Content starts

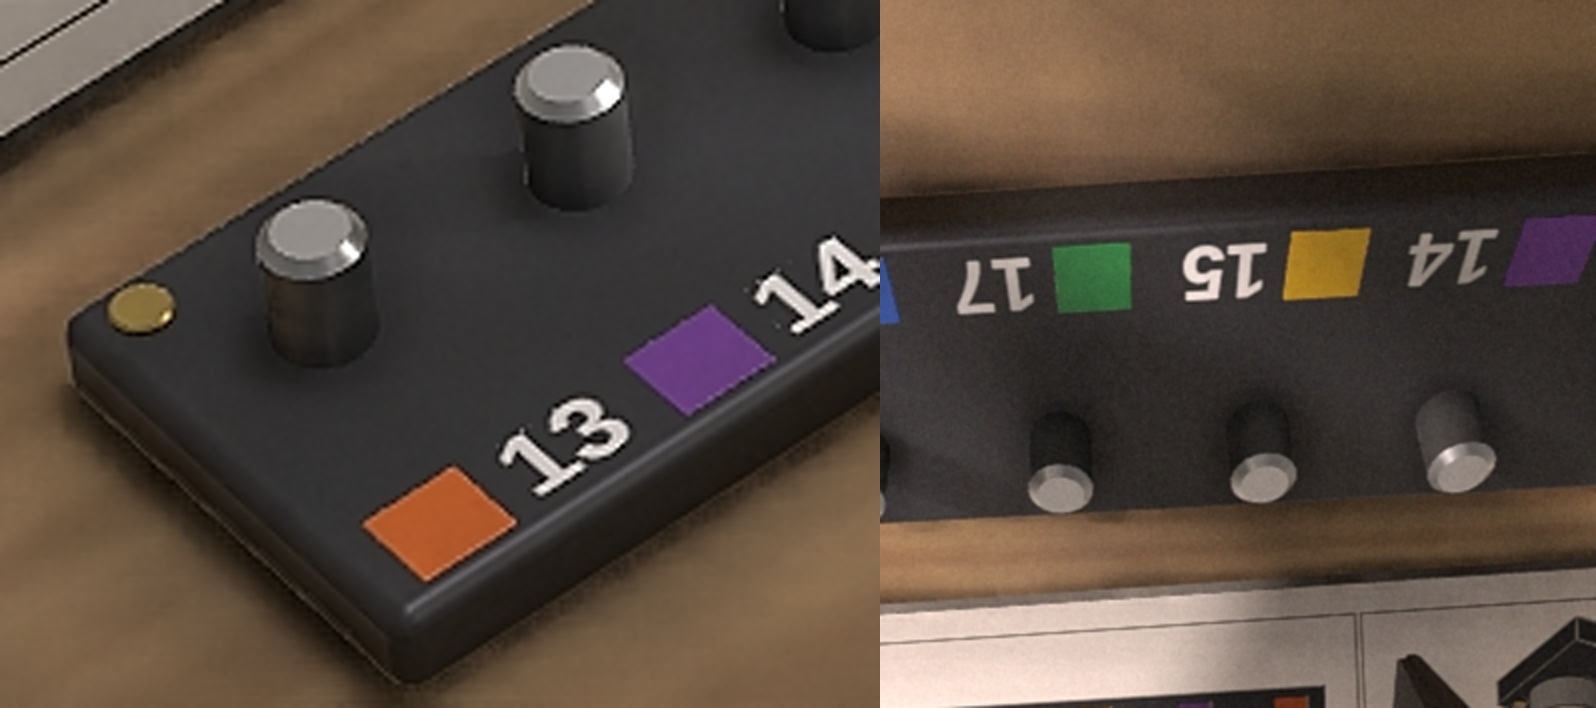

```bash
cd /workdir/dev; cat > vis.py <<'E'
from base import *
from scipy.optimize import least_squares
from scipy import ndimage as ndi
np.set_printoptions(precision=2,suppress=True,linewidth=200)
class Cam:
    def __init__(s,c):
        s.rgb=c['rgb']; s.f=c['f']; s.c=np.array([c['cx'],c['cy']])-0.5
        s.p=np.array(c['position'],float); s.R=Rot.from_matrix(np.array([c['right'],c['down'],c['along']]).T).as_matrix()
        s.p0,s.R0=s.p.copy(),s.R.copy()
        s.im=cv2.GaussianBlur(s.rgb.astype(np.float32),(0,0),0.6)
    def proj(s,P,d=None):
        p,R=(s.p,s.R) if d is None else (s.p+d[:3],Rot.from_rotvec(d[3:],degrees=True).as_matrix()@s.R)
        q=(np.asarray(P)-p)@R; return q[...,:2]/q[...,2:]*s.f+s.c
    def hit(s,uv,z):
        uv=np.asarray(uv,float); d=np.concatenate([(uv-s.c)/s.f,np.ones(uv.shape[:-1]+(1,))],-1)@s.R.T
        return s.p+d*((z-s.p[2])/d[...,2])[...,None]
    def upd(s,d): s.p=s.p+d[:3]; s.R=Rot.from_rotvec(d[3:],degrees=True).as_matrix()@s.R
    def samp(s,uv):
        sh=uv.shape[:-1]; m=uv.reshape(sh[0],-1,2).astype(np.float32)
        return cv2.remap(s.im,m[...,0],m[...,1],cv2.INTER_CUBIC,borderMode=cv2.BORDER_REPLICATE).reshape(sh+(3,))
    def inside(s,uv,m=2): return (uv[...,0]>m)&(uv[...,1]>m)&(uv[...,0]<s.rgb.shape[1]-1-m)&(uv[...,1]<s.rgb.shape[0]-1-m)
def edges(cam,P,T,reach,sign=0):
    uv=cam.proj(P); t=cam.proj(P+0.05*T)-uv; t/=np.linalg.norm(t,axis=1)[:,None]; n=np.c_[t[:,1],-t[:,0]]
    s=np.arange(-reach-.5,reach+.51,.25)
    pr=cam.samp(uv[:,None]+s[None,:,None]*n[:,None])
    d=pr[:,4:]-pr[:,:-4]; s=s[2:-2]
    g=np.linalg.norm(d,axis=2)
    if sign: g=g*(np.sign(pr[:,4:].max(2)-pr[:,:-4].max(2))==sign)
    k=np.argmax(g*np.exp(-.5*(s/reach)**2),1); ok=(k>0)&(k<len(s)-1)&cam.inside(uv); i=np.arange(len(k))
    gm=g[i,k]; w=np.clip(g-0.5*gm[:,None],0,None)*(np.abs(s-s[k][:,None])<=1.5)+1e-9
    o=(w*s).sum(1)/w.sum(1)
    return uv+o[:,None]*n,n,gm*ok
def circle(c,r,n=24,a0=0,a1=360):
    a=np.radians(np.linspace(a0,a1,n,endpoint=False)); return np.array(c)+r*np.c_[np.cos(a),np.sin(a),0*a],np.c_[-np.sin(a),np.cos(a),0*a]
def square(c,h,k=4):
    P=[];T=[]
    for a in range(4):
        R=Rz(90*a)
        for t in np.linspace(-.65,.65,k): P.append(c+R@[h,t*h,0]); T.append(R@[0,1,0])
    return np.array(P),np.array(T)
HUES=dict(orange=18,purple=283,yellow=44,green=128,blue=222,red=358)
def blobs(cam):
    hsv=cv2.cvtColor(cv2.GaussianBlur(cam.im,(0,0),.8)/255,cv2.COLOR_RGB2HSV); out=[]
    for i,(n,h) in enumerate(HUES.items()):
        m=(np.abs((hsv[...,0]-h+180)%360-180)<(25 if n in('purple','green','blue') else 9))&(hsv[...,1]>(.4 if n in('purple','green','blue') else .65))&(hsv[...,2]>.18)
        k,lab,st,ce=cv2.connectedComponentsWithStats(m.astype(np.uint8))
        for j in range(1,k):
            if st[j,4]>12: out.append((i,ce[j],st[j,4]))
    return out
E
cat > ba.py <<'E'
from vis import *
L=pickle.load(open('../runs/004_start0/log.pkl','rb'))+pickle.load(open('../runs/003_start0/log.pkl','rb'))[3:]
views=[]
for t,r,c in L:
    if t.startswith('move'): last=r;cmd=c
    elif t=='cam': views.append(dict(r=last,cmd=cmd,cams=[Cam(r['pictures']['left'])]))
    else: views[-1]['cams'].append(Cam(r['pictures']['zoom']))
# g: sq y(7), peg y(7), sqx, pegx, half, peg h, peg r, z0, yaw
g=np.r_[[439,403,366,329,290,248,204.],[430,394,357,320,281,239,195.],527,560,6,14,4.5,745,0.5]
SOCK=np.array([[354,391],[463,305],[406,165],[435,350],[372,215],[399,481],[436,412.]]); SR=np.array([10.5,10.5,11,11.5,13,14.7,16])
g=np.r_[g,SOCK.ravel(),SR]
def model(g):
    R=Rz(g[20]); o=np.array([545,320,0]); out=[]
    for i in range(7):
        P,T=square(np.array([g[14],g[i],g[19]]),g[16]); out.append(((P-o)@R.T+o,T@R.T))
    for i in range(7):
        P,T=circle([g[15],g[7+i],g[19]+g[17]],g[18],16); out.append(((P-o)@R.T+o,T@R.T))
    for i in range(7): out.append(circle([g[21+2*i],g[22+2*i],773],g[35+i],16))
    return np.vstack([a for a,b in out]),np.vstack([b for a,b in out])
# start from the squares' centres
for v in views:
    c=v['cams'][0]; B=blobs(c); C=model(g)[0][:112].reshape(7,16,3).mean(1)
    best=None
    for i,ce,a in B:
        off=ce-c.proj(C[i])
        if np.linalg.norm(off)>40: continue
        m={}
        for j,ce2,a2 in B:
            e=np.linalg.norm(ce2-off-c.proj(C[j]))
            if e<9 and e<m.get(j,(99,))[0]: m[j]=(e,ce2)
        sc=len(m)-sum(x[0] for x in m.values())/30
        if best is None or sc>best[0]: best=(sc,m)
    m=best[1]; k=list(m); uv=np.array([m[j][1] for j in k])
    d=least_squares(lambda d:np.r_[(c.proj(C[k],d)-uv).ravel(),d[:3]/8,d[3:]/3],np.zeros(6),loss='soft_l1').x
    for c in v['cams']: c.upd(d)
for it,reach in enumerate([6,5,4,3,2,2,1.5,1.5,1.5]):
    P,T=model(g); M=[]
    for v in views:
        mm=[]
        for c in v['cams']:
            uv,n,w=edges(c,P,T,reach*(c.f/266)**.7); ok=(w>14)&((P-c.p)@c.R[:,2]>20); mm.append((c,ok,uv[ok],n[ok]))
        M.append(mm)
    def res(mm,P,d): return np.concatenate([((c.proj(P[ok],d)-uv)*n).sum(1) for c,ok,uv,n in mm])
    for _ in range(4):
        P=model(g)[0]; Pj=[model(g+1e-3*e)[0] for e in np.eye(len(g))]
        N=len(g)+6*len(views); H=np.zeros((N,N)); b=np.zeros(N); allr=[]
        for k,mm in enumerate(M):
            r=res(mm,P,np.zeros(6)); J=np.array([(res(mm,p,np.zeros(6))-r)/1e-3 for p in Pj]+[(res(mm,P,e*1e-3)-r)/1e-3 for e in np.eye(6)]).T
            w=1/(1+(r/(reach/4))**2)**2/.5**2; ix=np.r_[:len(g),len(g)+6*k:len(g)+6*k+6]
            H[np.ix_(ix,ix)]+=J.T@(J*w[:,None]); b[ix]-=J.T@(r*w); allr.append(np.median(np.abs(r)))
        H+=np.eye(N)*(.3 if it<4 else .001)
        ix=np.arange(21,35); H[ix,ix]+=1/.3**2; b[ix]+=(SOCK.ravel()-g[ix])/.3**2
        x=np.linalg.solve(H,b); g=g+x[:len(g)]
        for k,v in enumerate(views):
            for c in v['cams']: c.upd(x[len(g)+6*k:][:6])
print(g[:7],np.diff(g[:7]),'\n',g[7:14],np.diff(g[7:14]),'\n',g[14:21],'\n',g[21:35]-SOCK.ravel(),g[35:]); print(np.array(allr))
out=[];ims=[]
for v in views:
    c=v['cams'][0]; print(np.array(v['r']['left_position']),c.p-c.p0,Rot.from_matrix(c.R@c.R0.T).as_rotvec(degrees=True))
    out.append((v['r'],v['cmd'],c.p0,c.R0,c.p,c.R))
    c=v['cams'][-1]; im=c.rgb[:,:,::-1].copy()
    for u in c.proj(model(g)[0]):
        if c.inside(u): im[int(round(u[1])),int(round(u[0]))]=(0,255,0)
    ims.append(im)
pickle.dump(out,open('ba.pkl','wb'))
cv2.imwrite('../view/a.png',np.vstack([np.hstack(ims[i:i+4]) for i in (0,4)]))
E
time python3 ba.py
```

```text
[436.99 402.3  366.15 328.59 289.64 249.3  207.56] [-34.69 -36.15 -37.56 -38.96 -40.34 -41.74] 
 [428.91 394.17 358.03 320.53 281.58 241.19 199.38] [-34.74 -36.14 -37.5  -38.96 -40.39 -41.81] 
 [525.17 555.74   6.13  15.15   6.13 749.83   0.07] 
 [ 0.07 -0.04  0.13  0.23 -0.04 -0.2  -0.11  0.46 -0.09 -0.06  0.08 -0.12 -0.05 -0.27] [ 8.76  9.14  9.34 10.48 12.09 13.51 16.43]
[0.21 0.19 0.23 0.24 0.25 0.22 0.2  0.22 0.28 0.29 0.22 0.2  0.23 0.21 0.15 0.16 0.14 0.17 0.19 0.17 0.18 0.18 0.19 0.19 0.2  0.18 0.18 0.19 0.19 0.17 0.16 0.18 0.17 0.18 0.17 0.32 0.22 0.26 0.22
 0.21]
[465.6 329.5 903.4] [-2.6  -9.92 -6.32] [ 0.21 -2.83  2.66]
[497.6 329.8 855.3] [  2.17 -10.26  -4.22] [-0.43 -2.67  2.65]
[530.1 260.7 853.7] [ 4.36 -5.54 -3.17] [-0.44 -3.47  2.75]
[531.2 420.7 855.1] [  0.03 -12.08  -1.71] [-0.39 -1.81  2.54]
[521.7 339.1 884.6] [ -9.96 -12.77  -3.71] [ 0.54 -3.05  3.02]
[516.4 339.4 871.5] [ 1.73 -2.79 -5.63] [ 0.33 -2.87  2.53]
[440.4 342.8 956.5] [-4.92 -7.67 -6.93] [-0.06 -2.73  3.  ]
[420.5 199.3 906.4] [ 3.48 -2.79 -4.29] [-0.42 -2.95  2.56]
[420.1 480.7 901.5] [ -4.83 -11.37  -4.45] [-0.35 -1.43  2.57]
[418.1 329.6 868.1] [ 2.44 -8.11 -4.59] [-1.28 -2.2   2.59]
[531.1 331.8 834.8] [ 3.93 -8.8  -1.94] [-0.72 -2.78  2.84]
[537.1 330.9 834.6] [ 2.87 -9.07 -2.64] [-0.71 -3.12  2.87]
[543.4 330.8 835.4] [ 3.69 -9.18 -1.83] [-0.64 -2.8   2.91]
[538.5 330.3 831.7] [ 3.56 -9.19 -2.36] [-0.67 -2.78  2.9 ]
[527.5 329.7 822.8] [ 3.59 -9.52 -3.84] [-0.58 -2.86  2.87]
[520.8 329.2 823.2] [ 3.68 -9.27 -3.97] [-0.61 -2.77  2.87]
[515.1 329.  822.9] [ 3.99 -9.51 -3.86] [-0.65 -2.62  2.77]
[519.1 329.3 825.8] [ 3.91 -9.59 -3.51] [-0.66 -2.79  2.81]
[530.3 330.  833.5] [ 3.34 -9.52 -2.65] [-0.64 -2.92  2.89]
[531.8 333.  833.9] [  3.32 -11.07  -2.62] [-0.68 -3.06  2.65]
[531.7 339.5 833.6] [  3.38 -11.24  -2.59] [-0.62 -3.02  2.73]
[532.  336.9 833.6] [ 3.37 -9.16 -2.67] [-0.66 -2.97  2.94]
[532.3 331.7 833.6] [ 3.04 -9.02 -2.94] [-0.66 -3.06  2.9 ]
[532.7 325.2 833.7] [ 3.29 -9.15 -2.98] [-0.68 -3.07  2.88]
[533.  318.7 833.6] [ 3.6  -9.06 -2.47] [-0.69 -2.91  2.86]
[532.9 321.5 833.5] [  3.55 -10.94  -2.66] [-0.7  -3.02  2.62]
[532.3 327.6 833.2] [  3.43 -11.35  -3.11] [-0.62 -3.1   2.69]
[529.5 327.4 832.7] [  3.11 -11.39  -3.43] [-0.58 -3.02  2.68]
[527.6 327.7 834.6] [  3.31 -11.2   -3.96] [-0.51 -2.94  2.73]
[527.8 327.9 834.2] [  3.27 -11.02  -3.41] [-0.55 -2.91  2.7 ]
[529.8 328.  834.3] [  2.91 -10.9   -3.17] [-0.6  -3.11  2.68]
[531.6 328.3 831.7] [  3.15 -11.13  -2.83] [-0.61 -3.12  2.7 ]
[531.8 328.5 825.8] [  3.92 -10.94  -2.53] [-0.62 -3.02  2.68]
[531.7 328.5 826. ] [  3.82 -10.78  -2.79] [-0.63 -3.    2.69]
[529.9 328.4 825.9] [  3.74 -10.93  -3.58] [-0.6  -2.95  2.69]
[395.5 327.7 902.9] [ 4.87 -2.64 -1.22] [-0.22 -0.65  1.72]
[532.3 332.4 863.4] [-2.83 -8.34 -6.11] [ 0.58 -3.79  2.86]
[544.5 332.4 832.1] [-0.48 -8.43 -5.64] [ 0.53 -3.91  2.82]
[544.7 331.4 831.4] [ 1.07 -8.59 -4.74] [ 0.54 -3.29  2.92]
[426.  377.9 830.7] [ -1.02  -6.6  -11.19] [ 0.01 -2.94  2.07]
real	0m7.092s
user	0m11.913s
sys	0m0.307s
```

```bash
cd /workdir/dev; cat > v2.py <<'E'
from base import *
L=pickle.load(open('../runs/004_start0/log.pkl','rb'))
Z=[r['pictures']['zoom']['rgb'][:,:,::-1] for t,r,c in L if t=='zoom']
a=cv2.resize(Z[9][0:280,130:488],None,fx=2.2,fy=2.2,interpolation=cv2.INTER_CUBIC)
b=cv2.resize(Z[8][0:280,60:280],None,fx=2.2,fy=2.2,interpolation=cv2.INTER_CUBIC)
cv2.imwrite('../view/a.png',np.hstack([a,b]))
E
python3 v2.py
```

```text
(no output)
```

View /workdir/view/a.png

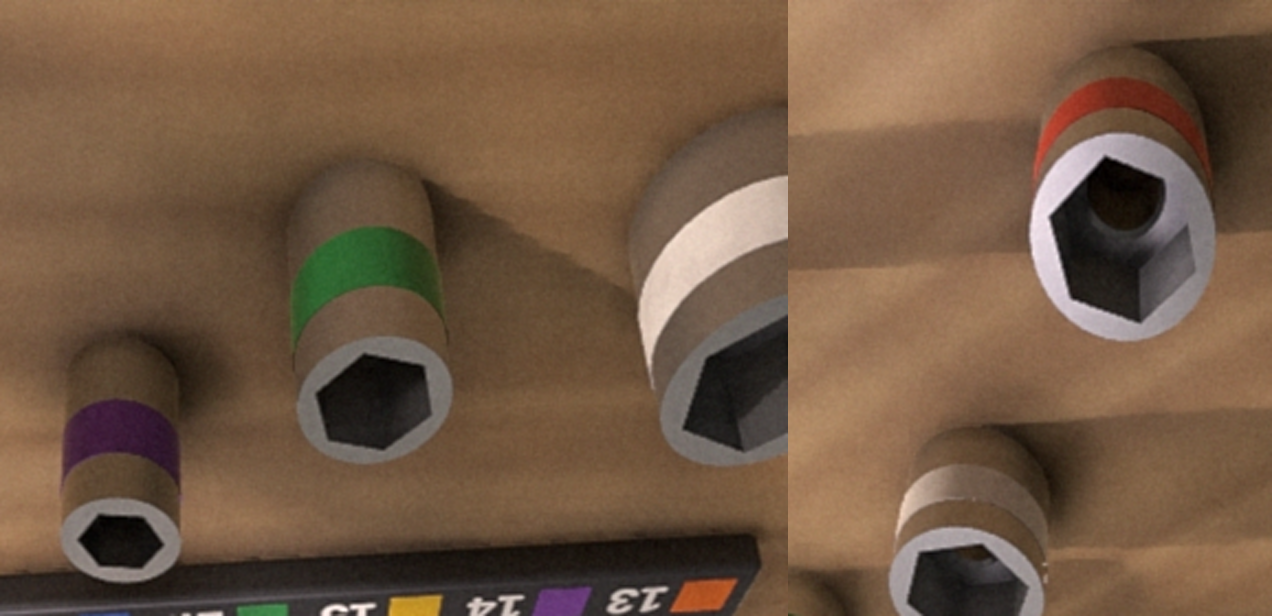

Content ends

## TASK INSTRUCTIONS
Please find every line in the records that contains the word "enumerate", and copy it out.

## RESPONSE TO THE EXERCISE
    for i,(n,h) in enumerate(HUES.items()):
for it,reach in enumerate([6,5,4,3,2,2,1.5,1.5,1.5]):
        for k,mm in enumerate(M):
        for k,v in enumerate(views):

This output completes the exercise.